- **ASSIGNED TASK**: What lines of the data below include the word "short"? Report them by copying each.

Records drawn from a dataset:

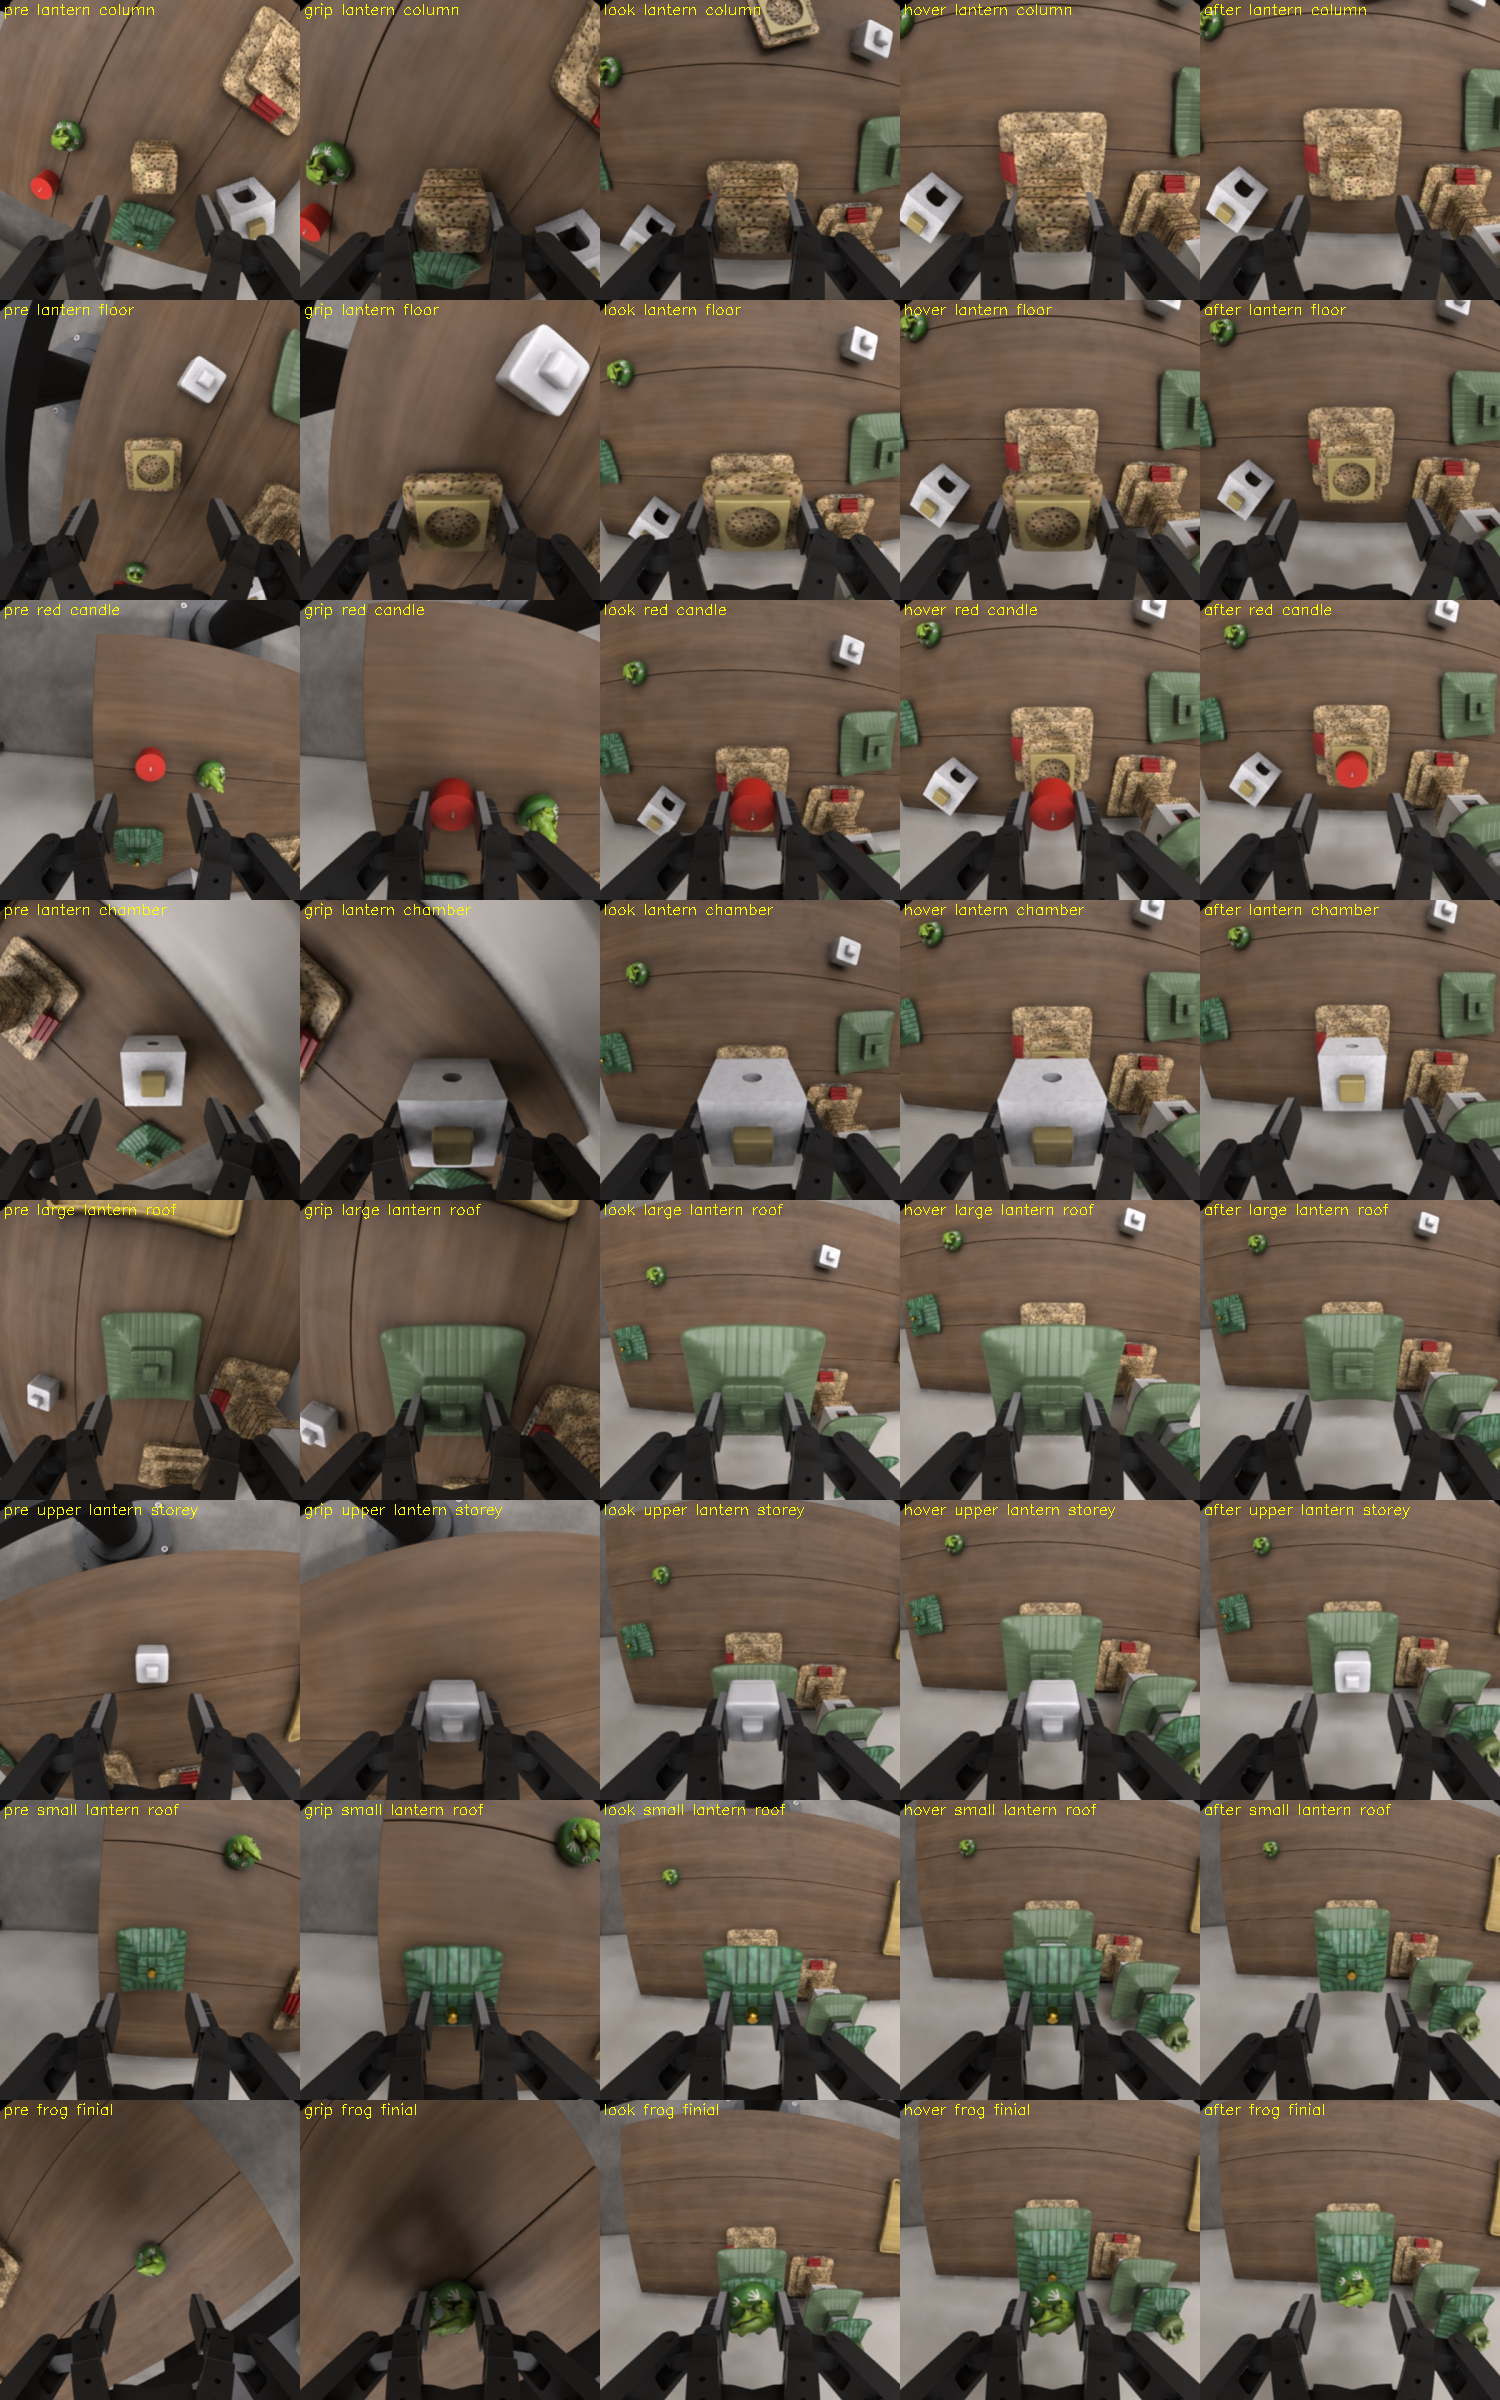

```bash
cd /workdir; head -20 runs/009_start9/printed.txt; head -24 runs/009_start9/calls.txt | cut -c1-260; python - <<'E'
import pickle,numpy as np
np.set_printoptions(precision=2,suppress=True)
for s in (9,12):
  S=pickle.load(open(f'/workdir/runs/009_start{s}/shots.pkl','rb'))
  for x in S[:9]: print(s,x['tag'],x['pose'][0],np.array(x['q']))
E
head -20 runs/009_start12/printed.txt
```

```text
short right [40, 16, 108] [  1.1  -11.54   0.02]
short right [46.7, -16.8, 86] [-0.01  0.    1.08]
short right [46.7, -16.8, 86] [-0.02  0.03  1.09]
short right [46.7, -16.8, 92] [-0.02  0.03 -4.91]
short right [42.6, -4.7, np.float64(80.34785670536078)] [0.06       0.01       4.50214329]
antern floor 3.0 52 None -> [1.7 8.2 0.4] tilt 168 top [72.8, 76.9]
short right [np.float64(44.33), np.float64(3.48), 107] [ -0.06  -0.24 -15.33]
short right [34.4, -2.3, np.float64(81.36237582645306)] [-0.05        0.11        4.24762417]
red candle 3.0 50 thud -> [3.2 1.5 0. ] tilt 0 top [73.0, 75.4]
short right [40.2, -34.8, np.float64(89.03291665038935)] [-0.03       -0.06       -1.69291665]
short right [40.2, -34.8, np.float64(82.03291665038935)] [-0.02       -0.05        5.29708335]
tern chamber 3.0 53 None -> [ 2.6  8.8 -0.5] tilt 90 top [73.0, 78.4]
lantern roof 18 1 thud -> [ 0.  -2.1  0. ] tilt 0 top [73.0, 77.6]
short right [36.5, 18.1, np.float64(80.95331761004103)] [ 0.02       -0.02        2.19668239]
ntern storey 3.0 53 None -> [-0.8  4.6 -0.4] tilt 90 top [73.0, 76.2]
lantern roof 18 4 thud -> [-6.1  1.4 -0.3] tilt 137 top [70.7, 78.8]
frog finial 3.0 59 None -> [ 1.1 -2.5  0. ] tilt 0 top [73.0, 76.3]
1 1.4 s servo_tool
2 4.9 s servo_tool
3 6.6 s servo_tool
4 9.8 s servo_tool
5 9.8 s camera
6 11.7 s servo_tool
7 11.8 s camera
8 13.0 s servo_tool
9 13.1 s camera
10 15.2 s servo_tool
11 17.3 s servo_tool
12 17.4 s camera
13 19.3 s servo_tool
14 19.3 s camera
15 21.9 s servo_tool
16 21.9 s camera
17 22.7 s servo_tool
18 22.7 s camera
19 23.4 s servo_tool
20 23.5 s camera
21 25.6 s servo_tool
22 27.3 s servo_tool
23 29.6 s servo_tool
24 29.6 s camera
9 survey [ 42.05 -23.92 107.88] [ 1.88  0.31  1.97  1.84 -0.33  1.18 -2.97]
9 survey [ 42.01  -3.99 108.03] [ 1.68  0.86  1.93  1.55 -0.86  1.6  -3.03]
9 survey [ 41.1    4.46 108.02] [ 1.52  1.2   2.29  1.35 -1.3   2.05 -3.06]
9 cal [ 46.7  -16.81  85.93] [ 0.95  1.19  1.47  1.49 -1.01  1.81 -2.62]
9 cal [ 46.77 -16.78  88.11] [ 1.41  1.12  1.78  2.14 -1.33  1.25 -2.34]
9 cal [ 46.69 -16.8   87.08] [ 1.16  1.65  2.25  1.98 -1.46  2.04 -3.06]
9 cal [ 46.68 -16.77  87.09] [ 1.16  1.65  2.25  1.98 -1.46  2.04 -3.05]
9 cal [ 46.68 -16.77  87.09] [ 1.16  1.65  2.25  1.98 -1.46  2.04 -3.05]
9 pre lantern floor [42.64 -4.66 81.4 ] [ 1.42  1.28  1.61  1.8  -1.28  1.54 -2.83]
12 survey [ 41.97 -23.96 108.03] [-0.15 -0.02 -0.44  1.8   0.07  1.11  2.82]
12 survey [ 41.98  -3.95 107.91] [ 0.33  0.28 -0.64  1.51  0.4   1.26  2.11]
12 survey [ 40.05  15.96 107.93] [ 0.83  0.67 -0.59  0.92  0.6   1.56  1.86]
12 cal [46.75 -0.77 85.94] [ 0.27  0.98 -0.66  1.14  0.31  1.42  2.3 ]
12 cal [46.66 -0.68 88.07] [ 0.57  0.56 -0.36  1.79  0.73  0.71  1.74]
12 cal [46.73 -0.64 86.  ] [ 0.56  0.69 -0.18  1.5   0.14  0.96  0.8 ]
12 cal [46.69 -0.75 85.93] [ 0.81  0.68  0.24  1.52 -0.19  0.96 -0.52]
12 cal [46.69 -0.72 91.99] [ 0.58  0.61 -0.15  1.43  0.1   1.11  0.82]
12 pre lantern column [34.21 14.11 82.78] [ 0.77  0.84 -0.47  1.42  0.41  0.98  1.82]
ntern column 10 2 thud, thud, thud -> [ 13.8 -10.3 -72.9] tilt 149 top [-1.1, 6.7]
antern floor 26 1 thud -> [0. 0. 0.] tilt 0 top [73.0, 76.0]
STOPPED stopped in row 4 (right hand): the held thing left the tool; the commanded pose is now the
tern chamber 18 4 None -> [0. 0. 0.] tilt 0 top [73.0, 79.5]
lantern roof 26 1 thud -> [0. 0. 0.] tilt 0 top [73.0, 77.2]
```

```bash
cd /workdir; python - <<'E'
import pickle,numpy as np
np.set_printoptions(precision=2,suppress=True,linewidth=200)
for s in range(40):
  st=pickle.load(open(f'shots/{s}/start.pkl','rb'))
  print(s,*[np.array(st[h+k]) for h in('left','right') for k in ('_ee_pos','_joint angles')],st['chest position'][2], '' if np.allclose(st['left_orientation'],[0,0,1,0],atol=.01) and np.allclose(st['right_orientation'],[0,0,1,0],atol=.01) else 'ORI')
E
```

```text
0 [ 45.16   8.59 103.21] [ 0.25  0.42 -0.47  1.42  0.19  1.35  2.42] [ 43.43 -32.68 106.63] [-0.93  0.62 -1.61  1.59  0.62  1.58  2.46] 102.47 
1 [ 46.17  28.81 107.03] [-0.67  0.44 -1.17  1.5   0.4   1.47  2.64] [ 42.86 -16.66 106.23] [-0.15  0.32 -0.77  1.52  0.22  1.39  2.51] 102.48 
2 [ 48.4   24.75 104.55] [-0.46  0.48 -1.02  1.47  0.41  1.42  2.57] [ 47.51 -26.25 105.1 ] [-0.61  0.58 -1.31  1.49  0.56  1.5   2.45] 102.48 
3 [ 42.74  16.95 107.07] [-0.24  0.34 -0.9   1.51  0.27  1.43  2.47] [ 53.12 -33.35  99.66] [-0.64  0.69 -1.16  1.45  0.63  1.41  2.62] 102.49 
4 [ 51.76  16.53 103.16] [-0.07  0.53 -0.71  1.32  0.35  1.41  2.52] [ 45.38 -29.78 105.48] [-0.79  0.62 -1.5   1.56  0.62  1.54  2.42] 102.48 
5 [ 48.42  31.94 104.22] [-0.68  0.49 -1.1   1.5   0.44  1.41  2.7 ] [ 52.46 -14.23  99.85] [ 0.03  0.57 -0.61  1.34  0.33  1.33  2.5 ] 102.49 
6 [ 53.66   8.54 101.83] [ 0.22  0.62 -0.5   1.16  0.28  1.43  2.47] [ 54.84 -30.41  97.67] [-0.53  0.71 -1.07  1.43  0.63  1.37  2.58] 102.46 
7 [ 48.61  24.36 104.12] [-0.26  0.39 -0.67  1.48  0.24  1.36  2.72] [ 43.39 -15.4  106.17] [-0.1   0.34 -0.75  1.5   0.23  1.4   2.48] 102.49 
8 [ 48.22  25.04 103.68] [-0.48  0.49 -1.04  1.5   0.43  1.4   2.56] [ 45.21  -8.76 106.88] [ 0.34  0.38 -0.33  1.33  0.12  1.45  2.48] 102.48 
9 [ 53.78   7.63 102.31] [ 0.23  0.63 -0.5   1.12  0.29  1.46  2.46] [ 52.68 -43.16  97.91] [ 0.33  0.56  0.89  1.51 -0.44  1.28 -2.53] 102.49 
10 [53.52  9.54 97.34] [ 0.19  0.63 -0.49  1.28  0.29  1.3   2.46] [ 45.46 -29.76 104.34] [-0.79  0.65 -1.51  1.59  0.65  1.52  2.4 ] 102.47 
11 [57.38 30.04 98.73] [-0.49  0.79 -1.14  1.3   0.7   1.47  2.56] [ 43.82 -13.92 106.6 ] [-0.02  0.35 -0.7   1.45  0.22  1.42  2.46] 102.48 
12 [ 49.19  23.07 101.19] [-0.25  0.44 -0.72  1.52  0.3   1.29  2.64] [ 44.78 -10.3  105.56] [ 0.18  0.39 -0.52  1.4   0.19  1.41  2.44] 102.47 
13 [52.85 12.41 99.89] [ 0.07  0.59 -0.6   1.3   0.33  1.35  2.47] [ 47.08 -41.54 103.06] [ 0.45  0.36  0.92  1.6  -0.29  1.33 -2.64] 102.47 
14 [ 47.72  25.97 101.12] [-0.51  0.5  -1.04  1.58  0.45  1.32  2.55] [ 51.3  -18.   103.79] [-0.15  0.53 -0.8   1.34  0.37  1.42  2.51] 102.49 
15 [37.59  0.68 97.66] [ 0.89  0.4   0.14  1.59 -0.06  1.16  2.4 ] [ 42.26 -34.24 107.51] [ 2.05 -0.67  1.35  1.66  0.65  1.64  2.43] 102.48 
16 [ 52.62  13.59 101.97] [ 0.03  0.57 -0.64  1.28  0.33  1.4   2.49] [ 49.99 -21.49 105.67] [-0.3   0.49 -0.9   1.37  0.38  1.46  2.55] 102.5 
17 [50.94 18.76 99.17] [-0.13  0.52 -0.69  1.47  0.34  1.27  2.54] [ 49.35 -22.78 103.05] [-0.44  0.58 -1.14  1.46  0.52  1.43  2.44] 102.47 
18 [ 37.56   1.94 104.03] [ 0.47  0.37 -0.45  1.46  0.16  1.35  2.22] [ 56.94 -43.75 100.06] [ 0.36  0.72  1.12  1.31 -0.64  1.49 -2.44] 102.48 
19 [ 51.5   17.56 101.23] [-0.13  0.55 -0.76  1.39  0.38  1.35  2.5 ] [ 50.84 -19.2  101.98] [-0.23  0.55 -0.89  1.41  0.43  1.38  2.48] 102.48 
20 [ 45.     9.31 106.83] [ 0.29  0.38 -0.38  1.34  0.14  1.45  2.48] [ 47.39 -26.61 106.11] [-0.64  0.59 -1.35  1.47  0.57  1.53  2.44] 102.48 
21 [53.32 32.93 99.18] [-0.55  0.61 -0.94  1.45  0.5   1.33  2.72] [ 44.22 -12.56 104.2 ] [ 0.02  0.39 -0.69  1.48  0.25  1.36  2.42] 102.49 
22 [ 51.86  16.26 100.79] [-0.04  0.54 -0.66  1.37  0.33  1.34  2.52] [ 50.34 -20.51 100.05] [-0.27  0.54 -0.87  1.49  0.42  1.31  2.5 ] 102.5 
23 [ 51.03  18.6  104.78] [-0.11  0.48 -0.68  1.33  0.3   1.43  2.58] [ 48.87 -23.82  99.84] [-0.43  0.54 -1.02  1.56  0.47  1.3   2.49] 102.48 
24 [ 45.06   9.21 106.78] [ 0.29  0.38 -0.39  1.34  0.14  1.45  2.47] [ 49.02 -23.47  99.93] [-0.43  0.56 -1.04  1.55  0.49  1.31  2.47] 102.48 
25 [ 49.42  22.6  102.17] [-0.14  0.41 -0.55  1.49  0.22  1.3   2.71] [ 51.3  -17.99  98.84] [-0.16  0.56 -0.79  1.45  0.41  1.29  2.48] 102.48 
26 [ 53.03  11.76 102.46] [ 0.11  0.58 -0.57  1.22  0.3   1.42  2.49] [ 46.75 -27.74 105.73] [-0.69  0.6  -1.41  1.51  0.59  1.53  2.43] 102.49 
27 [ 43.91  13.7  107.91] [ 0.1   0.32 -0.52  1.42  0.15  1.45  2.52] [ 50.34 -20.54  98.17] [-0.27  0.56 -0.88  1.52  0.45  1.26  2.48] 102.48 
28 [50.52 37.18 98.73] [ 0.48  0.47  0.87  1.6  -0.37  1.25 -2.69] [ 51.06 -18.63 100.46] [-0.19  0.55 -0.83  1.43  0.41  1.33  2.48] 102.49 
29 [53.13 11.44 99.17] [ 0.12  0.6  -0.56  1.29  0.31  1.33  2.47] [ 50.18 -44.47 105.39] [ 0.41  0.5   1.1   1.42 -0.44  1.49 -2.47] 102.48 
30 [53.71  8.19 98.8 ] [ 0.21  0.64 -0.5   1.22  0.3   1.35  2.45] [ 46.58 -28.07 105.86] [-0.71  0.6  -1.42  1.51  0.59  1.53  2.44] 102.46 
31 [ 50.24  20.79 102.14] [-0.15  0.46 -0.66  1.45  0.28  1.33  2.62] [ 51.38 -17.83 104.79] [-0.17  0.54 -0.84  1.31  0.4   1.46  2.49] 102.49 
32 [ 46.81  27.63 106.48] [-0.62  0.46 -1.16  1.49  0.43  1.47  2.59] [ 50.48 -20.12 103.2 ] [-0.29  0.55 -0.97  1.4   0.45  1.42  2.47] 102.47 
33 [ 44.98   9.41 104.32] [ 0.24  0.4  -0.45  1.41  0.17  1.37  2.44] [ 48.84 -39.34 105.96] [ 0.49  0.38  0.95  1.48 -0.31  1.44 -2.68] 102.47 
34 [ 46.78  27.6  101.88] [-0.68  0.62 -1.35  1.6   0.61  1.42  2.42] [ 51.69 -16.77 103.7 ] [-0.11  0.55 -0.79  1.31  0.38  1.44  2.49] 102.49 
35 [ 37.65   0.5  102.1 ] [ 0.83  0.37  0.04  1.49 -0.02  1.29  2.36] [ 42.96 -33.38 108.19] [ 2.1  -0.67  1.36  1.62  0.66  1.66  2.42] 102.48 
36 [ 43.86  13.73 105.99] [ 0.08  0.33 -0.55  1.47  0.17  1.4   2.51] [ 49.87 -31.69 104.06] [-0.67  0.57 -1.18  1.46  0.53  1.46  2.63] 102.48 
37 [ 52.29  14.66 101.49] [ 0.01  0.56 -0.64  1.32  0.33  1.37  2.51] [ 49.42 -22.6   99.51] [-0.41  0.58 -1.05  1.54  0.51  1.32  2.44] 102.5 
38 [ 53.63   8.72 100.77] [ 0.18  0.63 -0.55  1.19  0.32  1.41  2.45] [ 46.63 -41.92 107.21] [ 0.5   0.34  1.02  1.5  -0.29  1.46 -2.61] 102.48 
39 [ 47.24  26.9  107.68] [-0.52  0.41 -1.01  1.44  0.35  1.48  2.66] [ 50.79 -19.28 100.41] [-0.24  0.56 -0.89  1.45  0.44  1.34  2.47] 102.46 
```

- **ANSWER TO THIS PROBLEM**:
short right [40, 16, 108] [  1.1  -11.54   0.02]
short right [46.7, -16.8, 86] [-0.01  0.    1.08]
short right [46.7, -16.8, 86] [-0.02  0.03  1.09]
short right [46.7, -16.8, 92] [-0.02  0.03 -4.91]
short right [42.6, -4.7, np.float64(80.34785670536078)] [0.06       0.01       4.50214329]
short right [np.float64(44.33), np.float64(3.48), 107] [ -0.06  -0.24 -15.33]
short right [34.4, -2.3, np.float64(81.36237582645306)] [-0.05        0.11        4.24762417]
short right [40.2, -34.8, np.float64(89.03291665038935)] [-0.03       -0.06       -1.69291665]
short right [40.2, -34.8, np.float64(82.03291665038935)] [-0.02       -0.05        5.29708335]
short right [36.5, 18.1, np.float64(80.95331761004103)] [ 0.02       -0.02        2.19668239]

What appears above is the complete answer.